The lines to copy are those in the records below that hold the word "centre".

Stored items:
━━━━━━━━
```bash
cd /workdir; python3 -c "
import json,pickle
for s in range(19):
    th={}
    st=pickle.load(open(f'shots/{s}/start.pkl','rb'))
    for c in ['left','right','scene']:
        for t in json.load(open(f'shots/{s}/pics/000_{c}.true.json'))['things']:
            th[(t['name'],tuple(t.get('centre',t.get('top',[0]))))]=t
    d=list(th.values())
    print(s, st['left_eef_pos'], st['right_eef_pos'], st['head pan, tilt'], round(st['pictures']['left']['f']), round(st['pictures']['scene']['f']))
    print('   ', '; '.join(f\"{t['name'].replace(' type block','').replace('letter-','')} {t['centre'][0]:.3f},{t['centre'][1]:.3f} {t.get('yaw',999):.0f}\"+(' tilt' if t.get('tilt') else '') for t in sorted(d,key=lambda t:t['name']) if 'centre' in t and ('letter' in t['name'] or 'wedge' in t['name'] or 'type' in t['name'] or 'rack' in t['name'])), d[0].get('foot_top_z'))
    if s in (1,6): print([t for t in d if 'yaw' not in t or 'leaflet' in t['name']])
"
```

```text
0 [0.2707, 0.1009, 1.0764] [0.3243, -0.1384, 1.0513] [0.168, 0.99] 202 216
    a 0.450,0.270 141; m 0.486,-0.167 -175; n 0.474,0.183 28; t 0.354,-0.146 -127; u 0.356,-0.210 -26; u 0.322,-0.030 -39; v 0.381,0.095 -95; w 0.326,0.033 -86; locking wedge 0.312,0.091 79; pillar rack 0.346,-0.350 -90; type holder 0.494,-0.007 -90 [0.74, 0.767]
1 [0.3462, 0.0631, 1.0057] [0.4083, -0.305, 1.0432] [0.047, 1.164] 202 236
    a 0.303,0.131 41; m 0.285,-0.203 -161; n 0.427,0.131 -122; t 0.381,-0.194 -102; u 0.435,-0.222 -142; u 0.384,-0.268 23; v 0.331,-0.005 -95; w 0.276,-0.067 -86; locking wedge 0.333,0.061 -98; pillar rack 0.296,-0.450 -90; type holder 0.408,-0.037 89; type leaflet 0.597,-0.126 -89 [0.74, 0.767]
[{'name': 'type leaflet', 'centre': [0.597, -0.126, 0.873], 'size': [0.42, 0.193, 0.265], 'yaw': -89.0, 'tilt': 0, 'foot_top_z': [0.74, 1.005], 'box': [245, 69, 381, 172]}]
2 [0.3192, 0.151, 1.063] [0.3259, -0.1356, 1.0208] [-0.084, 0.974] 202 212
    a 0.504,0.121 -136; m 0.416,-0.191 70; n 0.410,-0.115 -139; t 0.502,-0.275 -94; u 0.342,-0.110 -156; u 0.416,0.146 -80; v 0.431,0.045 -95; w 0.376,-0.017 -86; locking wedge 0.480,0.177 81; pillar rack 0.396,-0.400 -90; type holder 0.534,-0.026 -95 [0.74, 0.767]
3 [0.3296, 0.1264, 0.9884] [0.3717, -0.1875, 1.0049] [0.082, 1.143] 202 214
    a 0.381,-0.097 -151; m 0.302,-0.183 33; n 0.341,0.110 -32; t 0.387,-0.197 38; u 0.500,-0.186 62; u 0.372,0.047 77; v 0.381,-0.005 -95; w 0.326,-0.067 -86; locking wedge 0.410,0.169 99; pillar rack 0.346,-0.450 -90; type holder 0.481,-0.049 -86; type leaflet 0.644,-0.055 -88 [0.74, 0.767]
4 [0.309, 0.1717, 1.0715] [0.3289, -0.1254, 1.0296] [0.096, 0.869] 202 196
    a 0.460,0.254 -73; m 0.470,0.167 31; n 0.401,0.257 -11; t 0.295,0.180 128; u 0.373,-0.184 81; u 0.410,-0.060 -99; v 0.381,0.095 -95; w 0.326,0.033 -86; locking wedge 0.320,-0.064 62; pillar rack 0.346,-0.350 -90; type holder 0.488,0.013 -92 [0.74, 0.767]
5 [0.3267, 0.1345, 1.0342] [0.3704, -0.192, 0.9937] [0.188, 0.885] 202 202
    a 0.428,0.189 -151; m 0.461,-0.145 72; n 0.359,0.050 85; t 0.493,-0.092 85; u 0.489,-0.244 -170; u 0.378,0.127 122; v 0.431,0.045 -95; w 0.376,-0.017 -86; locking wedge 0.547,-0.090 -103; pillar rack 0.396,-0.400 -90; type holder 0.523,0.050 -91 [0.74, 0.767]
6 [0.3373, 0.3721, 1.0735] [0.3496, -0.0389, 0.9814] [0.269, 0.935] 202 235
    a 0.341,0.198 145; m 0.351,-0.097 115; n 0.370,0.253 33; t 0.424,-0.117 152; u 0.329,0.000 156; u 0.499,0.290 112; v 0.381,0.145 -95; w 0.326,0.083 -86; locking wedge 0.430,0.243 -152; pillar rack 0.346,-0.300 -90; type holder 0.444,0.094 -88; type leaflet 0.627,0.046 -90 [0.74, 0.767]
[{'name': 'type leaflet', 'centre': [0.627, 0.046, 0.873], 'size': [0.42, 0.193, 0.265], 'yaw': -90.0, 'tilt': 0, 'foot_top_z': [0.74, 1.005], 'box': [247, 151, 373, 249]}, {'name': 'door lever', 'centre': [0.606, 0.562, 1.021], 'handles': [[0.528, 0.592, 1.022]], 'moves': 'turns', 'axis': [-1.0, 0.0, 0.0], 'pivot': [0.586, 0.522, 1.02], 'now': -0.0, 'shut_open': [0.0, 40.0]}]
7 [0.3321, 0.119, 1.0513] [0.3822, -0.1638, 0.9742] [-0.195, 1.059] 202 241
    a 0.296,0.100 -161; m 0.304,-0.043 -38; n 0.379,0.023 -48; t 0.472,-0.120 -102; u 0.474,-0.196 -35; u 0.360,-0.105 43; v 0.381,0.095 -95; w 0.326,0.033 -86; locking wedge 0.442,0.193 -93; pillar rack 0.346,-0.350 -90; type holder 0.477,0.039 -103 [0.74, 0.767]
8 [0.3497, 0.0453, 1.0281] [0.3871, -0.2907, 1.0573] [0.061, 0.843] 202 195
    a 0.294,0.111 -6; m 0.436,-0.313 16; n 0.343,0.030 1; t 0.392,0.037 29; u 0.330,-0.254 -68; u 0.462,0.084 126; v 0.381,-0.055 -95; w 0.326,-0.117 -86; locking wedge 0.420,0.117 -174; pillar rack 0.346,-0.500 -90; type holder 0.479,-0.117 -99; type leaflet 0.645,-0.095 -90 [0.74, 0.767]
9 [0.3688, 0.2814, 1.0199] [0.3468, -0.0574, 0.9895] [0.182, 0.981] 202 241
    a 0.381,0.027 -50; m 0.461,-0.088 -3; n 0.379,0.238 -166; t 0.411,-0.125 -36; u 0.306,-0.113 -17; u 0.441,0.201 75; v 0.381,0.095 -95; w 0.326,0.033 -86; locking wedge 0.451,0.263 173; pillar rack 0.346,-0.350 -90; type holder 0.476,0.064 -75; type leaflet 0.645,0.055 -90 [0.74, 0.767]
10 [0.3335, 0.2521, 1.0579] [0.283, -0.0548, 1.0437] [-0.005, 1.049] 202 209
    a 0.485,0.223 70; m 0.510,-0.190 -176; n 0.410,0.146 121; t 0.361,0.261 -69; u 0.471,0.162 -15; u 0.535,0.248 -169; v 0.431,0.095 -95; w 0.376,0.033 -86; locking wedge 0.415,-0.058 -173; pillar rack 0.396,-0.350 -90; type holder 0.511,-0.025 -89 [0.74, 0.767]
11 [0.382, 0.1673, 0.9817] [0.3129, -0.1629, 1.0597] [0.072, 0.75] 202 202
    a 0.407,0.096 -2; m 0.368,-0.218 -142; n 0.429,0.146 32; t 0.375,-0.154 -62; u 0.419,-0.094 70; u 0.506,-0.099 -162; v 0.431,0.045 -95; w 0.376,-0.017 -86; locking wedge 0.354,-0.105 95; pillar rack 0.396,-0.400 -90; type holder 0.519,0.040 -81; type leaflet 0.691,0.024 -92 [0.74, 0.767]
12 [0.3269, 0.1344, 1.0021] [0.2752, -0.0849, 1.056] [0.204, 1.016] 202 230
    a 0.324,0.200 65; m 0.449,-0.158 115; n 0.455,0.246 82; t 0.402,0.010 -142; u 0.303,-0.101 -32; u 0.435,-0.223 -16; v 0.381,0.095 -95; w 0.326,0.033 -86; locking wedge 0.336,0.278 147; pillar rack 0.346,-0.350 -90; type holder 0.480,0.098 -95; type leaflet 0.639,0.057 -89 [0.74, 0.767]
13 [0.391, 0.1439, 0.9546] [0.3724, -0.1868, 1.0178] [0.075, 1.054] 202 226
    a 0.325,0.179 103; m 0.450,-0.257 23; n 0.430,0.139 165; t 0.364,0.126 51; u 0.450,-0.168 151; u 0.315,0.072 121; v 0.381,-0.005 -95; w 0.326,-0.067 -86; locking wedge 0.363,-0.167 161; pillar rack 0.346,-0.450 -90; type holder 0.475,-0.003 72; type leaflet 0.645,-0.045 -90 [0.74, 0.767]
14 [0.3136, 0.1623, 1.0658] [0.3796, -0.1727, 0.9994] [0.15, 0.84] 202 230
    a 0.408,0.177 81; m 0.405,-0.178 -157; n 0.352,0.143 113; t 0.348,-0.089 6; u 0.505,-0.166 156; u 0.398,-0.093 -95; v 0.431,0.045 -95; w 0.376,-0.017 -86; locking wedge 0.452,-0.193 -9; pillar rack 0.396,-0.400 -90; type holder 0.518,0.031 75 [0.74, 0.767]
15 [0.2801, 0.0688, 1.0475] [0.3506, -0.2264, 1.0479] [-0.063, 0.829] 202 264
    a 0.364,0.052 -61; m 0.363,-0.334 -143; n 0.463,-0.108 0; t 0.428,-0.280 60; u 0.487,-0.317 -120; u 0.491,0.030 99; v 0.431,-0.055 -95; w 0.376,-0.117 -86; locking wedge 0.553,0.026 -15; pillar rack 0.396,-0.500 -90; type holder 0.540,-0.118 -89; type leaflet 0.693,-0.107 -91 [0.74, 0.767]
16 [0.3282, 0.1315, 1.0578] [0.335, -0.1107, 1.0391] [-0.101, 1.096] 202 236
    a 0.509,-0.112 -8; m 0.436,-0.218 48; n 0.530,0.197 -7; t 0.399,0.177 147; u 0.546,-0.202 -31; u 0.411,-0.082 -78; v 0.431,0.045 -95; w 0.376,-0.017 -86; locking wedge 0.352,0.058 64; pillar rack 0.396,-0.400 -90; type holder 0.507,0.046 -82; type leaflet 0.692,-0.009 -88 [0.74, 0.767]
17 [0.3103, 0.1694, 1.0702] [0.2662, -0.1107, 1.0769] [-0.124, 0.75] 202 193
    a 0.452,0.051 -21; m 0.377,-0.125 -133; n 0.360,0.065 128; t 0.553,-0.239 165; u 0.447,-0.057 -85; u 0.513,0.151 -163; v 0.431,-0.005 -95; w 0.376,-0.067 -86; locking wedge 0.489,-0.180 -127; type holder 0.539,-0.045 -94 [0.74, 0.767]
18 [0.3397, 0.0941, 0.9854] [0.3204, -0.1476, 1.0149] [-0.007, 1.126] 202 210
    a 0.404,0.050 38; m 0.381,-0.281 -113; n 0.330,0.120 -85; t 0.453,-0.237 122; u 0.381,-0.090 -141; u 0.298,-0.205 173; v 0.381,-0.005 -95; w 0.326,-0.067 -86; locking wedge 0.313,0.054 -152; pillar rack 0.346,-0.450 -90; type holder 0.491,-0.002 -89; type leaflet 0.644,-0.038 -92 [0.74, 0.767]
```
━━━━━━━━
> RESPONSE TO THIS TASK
            th[(t['name'],tuple(t.get('centre',t.get('top',[0]))))]=t
    print('   ', '; '.join(f\"{t['name'].replace(' type block','').replace('letter-','')} {t['centre'][0]:.3f},{t['centre'][1]:.3f} {t.get('yaw',999):.0f}\"+(' tilt' if t.get('tilt') else '') for t in sorted(d,key=lambda t:t['name']) if 'centre' in t and ('letter' in t['name'] or 'wedge' in t['name'] or 'type' in t['name'] or 'rack' in t['name'])), d[0].get('foot_top_z'))
[{'name': 'type leaflet', 'centre': [0.597, -0.126, 0.873], 'size': [0.42, 0.193, 0.265], 'yaw': -89.0, 'tilt': 0, 'foot_top_z': [0.74, 1.005], 'box': [245, 69, 381, 172]}]
[{'name': 'type leaflet', 'centre': [0.627, 0.046, 0.873], 'size': [0.42, 0.193, 0.265], 'yaw': -90.0, 'tilt': 0, 'foot_top_z': [0.74, 1.005], 'box': [247, 151, 373, 249]}, {'name': 'door lever', 'centre': [0.606, 0.562, 1.021], 'handles': [[0.528, 0.592, 1.022]], 'moves': 'turns', 'axis': [-1.0, 0.0, 0.0], 'pivot': [0.586, 0.522, 1.02], 'now': -0.0, 'shut_open': [0.0, 40.0]}]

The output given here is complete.